A simple-looking rational limit

Question

Please help me compute: $$ \lim_{z\to 0}\frac{\sqrt{2(z-\log(1+z))}}{z} $$ I know the answer is 1 because I plugged it into Mathematica. Attempts with L'Hopital's Rule didn't work. This a step in an exercise for my self-study project.
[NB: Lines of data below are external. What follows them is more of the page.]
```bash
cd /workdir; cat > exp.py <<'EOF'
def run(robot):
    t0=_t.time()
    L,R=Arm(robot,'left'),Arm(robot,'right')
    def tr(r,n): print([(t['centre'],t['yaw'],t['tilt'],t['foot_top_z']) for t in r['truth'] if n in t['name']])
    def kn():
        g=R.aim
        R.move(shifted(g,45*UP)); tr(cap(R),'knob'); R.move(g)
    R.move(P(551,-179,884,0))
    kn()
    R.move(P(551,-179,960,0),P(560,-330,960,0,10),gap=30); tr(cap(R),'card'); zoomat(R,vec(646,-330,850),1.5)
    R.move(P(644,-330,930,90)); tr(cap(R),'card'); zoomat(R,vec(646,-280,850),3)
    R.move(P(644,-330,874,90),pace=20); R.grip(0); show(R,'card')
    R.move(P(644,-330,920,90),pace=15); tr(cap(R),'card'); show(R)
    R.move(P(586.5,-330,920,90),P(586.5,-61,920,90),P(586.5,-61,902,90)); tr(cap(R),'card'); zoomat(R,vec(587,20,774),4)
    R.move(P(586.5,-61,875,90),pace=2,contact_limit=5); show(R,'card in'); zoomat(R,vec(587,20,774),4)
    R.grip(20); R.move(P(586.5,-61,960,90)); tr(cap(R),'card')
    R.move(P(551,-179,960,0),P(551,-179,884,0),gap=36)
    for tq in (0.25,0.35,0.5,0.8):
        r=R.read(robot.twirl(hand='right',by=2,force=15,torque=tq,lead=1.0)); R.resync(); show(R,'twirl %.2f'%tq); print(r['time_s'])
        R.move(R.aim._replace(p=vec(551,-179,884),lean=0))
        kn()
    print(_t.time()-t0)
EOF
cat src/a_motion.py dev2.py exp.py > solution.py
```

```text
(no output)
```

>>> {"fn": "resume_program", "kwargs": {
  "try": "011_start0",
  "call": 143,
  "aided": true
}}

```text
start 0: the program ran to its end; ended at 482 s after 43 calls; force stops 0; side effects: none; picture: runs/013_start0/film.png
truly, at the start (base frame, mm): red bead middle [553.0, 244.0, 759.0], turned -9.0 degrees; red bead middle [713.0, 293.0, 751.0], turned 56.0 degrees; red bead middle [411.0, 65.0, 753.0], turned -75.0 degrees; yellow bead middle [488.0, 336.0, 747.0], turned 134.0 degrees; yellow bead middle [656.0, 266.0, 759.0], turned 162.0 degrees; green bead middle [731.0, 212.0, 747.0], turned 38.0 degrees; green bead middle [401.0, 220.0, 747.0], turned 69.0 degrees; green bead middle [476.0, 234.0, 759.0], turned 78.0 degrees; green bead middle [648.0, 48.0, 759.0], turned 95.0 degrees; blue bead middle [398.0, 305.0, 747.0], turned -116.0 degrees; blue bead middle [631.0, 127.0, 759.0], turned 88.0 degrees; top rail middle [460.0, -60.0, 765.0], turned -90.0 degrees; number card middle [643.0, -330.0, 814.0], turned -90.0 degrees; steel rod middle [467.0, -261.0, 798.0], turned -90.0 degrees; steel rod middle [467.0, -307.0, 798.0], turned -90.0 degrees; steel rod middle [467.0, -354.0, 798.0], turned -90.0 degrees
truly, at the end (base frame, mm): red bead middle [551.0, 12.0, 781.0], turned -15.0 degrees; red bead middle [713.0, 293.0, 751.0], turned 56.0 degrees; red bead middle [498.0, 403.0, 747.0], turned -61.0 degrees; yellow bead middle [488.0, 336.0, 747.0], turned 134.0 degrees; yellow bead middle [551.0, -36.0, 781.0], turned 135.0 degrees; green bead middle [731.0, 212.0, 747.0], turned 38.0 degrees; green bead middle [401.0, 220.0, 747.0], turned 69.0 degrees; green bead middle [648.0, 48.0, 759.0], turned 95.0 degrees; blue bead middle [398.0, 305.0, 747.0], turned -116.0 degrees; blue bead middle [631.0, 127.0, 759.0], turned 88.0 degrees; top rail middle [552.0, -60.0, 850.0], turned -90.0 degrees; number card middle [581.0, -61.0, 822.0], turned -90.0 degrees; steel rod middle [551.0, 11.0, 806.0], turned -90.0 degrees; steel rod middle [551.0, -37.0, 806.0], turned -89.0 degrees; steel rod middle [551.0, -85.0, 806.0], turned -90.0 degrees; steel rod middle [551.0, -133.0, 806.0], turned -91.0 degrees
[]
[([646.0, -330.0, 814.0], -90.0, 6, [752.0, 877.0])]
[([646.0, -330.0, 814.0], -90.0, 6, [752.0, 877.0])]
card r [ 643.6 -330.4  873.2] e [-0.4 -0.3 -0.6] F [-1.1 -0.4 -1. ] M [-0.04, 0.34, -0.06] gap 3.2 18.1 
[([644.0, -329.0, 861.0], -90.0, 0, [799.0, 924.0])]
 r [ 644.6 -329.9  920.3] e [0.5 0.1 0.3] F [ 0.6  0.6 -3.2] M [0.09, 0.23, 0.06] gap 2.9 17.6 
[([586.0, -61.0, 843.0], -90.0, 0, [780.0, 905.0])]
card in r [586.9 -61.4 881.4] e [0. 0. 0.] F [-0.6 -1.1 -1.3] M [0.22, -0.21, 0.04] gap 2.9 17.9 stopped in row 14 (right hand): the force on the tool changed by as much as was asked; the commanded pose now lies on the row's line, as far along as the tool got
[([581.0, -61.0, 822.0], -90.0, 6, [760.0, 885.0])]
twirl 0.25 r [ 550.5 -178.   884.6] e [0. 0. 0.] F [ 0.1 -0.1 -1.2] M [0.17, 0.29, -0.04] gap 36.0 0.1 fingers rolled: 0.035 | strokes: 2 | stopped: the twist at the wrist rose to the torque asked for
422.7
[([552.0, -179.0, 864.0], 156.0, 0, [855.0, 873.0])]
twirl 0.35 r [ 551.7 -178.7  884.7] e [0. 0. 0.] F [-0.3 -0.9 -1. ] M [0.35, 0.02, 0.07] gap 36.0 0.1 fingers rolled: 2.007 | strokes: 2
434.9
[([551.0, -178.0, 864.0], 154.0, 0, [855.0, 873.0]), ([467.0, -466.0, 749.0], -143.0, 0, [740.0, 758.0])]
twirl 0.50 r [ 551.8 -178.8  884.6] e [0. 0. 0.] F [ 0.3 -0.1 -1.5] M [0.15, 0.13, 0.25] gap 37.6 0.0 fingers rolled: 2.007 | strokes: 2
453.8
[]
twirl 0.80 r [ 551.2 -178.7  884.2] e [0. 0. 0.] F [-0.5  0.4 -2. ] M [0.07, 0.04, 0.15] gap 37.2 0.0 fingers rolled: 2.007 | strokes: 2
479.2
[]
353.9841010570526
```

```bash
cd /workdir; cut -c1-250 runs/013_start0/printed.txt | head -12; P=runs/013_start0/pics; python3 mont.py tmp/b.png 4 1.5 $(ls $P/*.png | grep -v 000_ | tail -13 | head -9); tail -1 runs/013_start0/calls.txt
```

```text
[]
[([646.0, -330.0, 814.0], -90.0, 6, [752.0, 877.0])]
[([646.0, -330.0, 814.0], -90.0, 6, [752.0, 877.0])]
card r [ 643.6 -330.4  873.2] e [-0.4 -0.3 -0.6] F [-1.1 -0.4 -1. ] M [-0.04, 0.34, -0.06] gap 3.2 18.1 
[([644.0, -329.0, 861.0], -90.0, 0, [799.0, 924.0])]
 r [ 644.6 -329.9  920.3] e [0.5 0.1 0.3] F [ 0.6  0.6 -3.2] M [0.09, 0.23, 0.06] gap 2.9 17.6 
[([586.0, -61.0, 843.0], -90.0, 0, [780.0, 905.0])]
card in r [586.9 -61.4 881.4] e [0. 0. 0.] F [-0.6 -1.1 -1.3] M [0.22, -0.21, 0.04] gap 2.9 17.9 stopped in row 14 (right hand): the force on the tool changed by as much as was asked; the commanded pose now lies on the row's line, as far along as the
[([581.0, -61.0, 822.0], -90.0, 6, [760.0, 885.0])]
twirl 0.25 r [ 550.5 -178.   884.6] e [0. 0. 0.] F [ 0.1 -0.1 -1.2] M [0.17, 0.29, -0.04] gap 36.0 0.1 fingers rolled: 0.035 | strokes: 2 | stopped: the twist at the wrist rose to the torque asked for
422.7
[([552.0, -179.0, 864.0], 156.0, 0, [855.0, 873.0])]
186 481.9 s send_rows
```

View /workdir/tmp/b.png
Thanks!

Answer 1

Using Taylor series $$\log (1+z)\sim_0 z-\frac{z^2}{2}$$ we get

$$\frac{\sqrt{2(z-\log(1+z))}}{z}\sim_0\frac{|z|}{z}\sim\left\{\begin{array}[cc]\\1\;&\text{at}\; 0^+\\-1\;&\text{at}\; 0^-\end{array}\right.$$ so the limit doesn't exist.

Answer 2

$$\log(1+z)=z-\frac{z^2}2+\frac{z^3}3-\cdots$$

So, $$z-\log(1+z)=\frac{z^2}2-\frac{z^3}3+\cdots$$

Answer 3

Apply L'Hopital's rule to the square of the function: $$\lim_{z\to 0}\frac{2(z-\log(1+z))}{z^2}=\lim_{z\to 0}\frac{2(1-\frac{1}{1+z})}{2z}=\cdots=1\ .$$ See if you can fill in the working and then finish your problem for $z\to0^+$.

In fact, if you look carefully at the limit as $z\to0^-$ you will find it is different. So the (proper, "two-sided") limit does not exist.